Historique[modifier | modifier le code]

Origine monastique et premiers temps[modifier | modifier le code]

L'Évangéliaire pourpre, manuscrit du IXe siècle écrit en lettres d'or, appartenait au chapitre d'Épinal jusqu'à la Révolution française.

Selon la tradition, Thierry de Hamelant, fondateur de la ville d'Épinal, aurait fait édifier un monastère dans la cité, afin d'y abriter les reliques de saint Maurice et de saint Goëry. Le monastère alors composé de bénédictins n'aurait guère prospéré, et aurait rapidement été remplacé par un couvent de moniales. Ce fut alors un succès rapide, d'autant qu'une terrible épidémie de ce que l'on appelait « Feu de Saint Antoine » ou « Mal des Ardents », l'ergotisme, décimait la Franche-Comté ; les vertus miraculeuses prêtées aux reliques de saint Goëry trouvèrent écho dans ces régions, et les pèlerins affluèrent.

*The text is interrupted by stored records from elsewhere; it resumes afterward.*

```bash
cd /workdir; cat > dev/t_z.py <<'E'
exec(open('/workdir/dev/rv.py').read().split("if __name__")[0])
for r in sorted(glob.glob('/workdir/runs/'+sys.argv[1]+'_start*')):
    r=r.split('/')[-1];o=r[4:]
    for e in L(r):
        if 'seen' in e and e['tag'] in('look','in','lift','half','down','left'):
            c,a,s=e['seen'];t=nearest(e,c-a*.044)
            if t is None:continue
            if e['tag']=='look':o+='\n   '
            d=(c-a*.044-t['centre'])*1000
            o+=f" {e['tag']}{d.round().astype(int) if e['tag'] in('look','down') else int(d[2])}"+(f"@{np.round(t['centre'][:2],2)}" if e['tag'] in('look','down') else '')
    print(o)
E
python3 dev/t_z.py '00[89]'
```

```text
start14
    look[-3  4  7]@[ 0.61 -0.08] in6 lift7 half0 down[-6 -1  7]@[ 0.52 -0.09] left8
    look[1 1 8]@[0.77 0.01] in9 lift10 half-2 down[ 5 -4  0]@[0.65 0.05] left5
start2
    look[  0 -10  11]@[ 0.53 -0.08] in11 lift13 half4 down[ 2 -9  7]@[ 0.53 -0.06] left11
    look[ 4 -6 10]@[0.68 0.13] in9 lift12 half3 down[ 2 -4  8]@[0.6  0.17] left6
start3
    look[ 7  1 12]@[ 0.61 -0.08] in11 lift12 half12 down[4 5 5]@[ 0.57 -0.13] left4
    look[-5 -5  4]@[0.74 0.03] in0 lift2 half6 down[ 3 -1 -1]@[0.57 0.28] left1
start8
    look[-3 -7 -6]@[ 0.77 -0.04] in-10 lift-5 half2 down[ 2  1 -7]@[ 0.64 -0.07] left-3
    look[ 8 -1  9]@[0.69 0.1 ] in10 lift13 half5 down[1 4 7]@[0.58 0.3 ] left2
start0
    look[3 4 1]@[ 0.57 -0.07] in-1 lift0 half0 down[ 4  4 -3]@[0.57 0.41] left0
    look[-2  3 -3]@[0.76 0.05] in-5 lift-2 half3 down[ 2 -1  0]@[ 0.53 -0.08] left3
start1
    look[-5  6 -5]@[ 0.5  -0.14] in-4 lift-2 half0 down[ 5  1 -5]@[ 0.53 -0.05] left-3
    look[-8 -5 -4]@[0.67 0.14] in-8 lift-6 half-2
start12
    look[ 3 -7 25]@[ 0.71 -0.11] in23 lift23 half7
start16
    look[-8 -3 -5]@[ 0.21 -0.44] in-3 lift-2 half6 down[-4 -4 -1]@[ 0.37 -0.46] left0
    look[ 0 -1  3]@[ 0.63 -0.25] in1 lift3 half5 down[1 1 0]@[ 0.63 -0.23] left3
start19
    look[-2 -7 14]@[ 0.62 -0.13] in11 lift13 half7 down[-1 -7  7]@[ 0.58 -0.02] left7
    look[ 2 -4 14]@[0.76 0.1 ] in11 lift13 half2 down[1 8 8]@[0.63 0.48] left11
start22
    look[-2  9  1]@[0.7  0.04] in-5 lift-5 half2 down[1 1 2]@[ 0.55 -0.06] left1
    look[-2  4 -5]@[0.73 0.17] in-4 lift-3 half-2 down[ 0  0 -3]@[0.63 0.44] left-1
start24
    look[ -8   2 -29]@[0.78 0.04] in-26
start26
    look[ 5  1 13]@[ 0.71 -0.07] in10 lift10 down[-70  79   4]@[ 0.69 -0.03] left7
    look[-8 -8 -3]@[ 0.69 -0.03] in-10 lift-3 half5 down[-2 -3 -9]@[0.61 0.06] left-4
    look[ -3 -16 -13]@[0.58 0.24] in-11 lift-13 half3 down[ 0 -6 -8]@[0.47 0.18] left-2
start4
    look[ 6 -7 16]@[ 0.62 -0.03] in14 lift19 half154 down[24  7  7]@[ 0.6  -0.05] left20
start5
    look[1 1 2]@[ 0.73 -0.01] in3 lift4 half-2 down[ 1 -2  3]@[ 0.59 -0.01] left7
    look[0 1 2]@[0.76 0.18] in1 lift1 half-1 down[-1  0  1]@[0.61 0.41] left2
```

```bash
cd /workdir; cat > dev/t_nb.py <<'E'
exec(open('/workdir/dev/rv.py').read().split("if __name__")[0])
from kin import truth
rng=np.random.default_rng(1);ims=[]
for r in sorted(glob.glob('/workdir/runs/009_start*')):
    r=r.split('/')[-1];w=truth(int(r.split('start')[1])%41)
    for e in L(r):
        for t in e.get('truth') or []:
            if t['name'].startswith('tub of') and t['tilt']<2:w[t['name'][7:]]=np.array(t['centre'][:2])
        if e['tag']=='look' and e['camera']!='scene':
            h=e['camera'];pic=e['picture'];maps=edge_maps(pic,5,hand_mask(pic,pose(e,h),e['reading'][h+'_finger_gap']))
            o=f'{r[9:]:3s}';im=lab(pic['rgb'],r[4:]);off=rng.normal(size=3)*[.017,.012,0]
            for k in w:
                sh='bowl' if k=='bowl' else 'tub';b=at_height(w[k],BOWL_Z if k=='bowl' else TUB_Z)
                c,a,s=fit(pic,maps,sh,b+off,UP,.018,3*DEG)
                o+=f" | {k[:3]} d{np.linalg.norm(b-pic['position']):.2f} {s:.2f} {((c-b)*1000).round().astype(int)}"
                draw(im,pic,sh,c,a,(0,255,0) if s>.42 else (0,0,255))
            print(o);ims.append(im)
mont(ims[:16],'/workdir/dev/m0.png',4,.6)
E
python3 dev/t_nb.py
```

Formation et âge d'or du chapitre de Dames[modifier | modifier le code]

Mais au fil du temps, profitant certainement du contexte politico-religieux troublé de la Querelle des Investitures, les moniales abandonnèrent la règle bénédictine et se constituèrent, suivant le modèle de Remiremont, en chapitre de Dames nobles : des chanoinesses. On ne connaît pas la date exacte de ce changement de statut, mais l'existence de l'Insigne Chapitre de Saint-Goëry est attestée au XIIIe siècle. La chanoinesse élue à leur tête conserva le titre d'abbesse ; on l'appelait « Madame d'Épinal ».

Dissolution du chapitre à la Révolution française[modifier | modifier le code]

Jusqu'à la Révolution française, ces Dames ont marqué la vie religieuse d'Épinal, s'appropriant l'église paroissiale Saint-Maurice (qui deviendra basilique en 1933) sous le vocable de collégiale Saint-Goëry, et la mettant, si l'on peut dire, généreusement à disposition des bourgeois d'Épinal.

Organisation[modifier | modifier le code]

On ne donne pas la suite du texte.